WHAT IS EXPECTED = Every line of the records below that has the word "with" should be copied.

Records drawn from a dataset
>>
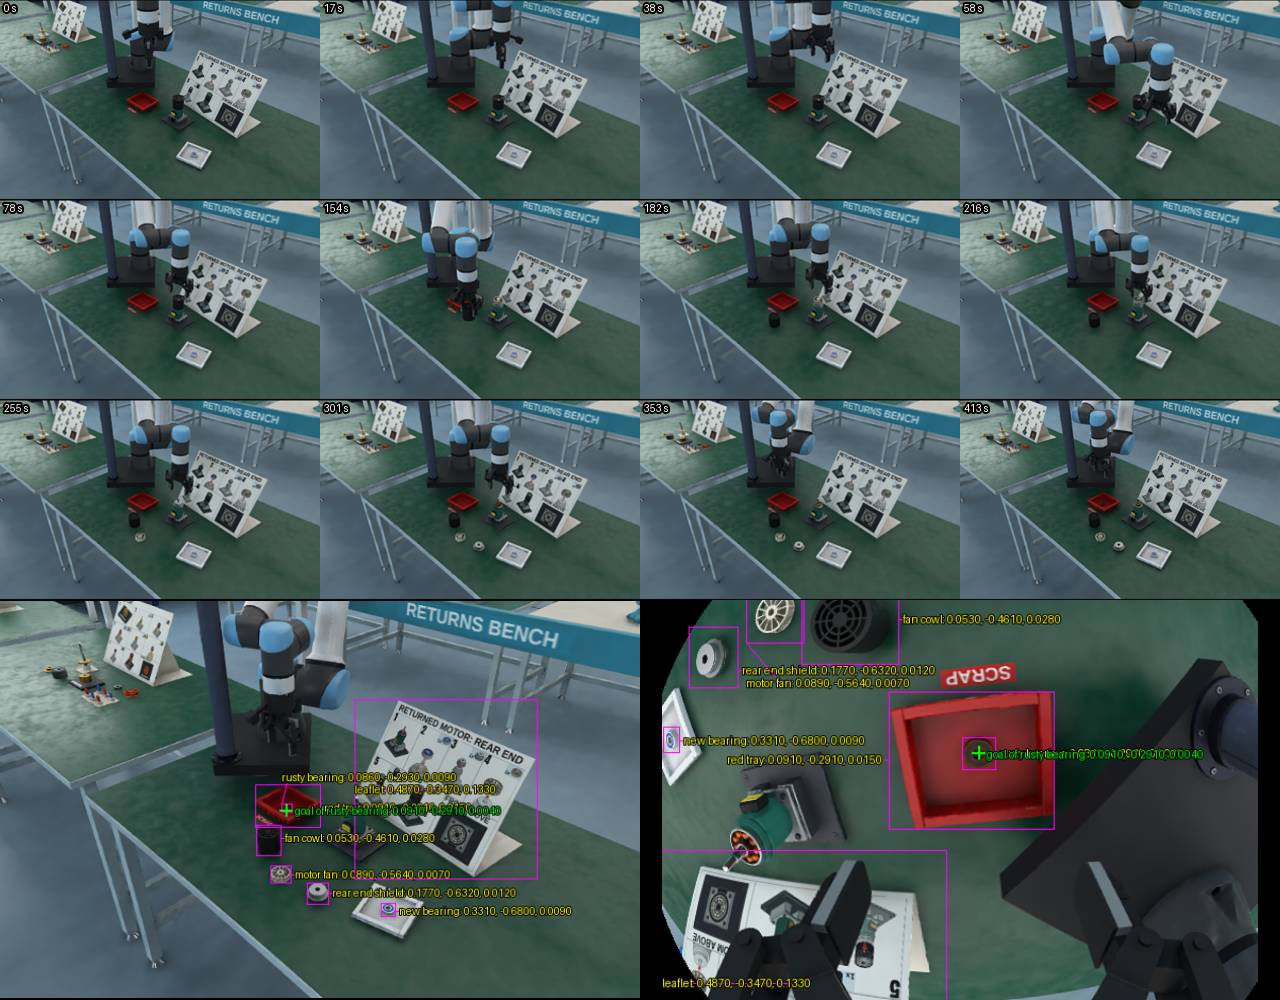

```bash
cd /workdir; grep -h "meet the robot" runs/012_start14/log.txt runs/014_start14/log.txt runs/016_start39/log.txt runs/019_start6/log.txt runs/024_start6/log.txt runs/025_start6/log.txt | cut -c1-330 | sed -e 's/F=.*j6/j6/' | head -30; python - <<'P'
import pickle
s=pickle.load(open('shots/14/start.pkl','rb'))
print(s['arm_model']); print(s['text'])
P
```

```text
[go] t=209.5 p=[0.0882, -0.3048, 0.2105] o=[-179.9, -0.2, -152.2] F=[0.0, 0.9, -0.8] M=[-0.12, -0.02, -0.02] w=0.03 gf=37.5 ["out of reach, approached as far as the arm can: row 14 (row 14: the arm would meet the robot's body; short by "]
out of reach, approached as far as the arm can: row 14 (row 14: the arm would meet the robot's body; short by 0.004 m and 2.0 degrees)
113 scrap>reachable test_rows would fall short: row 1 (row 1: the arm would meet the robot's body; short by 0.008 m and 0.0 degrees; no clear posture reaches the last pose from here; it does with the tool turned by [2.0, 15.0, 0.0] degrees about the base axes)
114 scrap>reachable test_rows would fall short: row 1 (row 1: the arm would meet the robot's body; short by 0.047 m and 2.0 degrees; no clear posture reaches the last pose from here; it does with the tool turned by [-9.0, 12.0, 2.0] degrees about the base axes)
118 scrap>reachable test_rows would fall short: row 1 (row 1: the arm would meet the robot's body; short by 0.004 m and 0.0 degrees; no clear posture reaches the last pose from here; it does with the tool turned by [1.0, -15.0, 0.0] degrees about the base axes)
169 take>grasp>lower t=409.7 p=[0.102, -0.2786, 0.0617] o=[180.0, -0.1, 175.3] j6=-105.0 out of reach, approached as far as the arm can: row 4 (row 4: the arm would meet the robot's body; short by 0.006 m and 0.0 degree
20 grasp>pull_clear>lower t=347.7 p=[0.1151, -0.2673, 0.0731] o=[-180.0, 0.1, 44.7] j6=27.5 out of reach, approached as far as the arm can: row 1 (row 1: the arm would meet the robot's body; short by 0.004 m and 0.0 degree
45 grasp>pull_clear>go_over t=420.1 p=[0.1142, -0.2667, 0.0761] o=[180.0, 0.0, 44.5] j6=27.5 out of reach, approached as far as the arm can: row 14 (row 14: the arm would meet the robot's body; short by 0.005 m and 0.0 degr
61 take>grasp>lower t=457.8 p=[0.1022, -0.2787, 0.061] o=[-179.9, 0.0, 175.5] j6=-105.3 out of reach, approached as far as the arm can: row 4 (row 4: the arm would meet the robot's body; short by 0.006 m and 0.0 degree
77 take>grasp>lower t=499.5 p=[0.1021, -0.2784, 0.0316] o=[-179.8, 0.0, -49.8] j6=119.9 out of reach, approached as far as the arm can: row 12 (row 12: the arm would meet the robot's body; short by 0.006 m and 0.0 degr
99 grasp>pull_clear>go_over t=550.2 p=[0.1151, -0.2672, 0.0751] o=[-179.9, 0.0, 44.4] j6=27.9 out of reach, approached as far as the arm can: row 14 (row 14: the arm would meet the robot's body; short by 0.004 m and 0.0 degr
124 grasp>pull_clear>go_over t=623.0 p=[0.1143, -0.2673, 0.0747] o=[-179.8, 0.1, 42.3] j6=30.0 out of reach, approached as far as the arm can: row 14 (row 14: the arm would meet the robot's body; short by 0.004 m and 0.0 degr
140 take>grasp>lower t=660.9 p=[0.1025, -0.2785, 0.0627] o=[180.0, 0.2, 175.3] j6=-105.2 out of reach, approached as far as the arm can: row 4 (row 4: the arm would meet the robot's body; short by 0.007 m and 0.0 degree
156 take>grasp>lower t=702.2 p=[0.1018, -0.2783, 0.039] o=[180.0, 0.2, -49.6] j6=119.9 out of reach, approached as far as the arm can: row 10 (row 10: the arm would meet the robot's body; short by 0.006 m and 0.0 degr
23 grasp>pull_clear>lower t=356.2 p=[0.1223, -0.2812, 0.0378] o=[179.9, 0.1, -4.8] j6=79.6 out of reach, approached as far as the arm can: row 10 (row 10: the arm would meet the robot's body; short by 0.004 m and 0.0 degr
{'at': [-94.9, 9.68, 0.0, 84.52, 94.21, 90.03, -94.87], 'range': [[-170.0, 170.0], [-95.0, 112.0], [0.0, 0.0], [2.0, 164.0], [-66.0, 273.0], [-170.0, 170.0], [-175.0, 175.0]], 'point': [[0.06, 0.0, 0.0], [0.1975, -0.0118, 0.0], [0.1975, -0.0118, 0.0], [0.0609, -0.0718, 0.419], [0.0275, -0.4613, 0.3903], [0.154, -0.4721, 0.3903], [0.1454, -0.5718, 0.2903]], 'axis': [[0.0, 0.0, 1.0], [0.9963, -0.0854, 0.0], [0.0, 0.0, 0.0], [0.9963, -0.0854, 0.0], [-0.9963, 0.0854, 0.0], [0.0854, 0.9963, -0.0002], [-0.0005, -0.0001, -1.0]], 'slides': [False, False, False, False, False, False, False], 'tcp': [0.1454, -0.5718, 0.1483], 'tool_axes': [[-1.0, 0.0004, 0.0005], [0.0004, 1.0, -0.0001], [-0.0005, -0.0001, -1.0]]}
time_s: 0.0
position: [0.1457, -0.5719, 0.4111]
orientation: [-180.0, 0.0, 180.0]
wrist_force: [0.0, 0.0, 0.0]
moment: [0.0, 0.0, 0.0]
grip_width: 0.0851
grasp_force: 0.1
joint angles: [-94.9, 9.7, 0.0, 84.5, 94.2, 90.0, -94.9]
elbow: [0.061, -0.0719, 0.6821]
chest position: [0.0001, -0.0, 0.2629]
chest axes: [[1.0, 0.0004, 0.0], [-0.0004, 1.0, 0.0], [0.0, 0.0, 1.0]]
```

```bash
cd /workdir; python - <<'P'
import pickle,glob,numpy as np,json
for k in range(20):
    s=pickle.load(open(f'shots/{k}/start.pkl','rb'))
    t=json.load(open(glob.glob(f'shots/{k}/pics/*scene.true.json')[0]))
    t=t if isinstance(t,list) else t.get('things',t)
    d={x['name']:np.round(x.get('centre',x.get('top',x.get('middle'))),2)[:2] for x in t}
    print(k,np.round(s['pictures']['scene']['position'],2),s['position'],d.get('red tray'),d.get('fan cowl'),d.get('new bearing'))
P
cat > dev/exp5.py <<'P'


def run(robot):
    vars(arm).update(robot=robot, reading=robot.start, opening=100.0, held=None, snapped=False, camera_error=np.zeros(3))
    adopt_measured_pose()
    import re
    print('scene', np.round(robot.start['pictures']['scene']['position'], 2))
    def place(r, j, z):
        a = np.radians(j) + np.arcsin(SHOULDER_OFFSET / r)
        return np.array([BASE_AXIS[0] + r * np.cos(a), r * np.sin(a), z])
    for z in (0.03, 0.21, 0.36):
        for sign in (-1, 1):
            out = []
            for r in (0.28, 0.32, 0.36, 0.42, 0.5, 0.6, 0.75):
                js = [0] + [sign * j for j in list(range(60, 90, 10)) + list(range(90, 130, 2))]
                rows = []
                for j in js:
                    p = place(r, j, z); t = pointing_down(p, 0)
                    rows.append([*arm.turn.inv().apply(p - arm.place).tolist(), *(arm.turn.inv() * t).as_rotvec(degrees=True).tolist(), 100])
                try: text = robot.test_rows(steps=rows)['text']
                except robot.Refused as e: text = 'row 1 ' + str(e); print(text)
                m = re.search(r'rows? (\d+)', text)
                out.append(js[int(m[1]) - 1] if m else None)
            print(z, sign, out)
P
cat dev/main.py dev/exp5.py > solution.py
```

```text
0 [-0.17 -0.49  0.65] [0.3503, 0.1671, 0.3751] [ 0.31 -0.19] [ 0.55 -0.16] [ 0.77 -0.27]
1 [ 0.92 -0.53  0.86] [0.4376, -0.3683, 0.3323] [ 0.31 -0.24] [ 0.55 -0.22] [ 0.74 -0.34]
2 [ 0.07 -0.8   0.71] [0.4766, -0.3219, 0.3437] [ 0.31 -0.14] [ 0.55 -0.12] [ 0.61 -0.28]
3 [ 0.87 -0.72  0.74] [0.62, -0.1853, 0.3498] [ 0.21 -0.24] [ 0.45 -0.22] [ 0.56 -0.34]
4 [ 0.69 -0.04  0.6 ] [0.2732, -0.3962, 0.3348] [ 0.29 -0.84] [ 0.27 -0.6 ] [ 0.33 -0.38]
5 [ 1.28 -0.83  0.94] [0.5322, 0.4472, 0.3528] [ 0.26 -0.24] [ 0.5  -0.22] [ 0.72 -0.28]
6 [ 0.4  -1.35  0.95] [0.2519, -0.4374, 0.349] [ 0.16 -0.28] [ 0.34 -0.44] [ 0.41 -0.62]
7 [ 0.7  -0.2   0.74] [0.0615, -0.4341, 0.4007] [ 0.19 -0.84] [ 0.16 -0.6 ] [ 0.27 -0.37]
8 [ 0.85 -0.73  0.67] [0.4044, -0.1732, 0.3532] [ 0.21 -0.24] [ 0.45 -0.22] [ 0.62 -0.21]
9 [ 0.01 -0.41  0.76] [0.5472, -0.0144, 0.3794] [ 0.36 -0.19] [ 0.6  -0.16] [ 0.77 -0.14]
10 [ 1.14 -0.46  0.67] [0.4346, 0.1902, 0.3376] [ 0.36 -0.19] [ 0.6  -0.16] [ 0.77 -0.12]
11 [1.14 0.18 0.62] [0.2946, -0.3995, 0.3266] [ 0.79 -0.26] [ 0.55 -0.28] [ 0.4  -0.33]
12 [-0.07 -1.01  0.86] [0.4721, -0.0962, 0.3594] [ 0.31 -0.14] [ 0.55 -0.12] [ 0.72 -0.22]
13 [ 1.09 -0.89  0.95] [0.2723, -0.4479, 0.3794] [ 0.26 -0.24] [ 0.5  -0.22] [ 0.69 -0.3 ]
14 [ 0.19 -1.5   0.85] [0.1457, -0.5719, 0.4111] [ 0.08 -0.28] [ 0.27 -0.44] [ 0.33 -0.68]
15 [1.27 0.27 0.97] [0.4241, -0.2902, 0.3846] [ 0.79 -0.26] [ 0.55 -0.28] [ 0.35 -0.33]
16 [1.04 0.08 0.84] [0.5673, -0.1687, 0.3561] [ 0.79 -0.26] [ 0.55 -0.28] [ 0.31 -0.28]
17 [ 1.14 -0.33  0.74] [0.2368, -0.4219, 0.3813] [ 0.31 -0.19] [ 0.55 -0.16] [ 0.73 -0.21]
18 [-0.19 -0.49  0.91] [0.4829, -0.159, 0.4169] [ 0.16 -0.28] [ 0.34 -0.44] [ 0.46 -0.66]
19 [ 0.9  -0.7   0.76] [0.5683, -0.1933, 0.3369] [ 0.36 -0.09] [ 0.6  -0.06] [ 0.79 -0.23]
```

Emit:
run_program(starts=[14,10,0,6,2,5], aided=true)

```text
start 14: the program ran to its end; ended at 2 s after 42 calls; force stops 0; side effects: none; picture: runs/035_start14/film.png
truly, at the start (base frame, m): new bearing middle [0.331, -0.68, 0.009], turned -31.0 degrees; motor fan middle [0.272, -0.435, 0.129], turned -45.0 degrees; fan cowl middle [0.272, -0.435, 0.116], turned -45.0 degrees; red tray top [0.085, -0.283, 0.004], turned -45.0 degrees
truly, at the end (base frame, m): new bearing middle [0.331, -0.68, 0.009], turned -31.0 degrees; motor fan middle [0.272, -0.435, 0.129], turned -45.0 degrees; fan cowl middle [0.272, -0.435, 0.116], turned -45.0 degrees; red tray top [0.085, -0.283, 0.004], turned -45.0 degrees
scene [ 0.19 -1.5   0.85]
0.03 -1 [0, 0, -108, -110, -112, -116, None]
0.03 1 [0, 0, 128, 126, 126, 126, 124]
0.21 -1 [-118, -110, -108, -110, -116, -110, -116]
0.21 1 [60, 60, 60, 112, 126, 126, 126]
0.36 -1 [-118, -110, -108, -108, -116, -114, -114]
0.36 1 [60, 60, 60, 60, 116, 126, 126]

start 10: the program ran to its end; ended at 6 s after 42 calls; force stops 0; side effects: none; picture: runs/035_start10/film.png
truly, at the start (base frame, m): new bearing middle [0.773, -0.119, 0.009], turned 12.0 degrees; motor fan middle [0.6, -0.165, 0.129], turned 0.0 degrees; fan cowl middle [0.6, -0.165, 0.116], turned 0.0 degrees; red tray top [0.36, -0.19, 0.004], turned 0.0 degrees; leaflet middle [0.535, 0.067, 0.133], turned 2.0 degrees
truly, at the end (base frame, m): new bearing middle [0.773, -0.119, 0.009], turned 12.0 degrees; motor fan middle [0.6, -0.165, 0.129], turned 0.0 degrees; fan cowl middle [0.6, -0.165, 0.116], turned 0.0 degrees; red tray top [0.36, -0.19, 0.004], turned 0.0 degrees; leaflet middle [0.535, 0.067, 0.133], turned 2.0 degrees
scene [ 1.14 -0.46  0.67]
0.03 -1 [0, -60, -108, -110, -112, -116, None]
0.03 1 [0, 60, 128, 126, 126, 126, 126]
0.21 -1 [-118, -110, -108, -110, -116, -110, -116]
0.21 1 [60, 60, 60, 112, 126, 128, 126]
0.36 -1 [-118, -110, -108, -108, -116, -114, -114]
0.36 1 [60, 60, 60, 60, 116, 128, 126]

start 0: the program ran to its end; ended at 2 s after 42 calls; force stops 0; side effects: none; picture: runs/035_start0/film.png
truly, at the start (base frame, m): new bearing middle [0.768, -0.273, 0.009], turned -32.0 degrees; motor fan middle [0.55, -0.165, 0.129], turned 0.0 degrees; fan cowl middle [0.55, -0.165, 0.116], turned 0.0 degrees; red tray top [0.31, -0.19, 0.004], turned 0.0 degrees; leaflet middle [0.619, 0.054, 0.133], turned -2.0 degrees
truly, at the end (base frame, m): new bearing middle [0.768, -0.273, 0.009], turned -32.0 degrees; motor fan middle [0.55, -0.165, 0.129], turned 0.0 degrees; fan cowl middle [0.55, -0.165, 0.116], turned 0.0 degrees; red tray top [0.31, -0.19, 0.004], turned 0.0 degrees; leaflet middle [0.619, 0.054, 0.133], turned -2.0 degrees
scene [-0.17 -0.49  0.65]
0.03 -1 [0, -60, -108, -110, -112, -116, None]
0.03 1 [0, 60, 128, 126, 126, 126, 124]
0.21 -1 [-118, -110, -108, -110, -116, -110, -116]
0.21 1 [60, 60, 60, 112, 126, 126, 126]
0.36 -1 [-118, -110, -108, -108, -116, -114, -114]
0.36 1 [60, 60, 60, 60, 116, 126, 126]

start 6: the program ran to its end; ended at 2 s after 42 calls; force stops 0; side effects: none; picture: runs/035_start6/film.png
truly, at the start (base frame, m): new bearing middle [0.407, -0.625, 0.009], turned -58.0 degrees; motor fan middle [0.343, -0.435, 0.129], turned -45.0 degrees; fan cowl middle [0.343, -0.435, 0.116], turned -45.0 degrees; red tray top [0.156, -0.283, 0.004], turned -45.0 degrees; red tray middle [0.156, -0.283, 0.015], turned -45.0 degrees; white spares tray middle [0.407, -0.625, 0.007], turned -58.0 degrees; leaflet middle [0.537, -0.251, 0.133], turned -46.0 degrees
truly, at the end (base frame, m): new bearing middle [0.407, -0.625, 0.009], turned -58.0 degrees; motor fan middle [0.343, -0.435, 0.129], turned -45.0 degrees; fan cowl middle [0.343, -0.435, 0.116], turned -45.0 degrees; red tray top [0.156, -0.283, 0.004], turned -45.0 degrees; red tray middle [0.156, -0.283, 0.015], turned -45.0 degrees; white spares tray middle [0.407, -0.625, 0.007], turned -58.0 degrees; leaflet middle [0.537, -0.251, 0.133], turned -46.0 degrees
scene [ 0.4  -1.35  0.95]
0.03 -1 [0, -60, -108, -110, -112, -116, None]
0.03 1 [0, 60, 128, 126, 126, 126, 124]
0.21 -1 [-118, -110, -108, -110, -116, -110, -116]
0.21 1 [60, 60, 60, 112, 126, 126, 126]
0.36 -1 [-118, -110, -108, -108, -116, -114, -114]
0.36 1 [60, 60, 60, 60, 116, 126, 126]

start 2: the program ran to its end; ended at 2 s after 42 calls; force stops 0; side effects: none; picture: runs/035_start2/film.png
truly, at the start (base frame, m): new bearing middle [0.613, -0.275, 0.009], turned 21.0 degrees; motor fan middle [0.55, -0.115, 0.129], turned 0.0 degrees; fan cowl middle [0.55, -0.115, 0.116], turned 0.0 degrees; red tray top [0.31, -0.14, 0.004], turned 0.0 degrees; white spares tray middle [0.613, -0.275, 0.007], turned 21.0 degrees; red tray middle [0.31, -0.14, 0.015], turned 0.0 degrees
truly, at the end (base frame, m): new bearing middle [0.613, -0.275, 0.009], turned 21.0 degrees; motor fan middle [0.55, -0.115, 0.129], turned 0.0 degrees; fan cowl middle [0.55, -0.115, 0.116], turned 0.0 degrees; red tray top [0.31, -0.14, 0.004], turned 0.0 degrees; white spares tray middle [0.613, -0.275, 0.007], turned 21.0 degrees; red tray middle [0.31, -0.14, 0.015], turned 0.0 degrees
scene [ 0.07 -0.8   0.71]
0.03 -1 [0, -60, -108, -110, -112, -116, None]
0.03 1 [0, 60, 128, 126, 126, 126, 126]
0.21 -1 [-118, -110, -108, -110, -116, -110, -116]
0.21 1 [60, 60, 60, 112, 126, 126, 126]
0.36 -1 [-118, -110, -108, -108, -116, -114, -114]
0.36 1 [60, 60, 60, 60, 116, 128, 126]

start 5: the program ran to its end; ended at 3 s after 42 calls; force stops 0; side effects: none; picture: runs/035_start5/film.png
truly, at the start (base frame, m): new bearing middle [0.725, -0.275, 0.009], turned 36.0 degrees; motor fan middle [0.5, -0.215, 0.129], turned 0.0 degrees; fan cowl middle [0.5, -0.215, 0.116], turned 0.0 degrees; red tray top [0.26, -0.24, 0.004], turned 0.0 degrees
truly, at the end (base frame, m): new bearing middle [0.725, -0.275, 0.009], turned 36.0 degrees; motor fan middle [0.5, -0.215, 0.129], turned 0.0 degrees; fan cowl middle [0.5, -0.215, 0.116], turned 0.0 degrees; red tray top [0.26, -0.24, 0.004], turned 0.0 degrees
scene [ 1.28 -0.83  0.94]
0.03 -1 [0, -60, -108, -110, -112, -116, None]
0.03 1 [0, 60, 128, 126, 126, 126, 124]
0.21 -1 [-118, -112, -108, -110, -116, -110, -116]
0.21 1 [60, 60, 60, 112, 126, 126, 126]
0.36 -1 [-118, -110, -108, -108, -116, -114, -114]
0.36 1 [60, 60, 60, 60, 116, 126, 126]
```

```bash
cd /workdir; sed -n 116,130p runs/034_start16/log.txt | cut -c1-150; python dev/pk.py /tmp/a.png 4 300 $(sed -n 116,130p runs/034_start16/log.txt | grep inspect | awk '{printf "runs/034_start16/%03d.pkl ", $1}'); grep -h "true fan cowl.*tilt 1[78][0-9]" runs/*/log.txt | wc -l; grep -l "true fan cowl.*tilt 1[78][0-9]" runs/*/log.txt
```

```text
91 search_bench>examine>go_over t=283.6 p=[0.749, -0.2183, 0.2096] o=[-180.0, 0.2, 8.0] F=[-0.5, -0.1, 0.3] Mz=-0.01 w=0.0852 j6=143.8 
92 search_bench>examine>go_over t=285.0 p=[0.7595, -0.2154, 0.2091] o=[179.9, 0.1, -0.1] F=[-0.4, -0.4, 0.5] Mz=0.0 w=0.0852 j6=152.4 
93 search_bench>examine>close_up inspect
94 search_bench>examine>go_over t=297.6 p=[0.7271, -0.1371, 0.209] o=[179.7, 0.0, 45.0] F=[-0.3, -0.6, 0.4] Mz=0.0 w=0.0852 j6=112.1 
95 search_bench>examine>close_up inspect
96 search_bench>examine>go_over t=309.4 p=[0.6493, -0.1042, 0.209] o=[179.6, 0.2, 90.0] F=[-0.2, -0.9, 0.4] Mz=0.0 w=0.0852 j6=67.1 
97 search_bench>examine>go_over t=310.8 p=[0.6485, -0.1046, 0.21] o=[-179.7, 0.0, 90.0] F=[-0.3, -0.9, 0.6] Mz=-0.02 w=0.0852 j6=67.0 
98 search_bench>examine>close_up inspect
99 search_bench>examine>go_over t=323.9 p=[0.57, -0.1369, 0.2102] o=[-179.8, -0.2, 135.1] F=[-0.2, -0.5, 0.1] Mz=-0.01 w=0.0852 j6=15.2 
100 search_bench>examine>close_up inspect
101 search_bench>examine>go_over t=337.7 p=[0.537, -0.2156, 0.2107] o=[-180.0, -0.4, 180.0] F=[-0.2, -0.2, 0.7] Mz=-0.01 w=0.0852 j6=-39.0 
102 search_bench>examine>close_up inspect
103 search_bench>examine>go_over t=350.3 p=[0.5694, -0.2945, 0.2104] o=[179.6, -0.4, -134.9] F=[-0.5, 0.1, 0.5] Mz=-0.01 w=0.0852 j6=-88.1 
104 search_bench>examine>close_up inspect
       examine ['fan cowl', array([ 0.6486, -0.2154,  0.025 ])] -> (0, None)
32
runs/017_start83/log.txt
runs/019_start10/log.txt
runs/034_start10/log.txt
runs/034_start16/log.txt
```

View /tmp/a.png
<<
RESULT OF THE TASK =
113 scrap>reachable test_rows would fall short: row 1 (row 1: the arm would meet the robot's body; short by 0.008 m and 0.0 degrees; no clear posture reaches the last pose from here; it does with the tool turned by [2.0, 15.0, 0.0] degrees about the base axes)
114 scrap>reachable test_rows would fall short: row 1 (row 1: the arm would meet the robot's body; short by 0.047 m and 2.0 degrees; no clear posture reaches the last pose from here; it does with the tool turned by [-9.0, 12.0, 2.0] degrees about the base axes)
118 scrap>reachable test_rows would fall short: row 1 (row 1: the arm would meet the robot's body; short by 0.004 m and 0.0 degrees; no clear posture reaches the last pose from here; it does with the tool turned by [1.0, -15.0, 0.0] degrees about the base axes)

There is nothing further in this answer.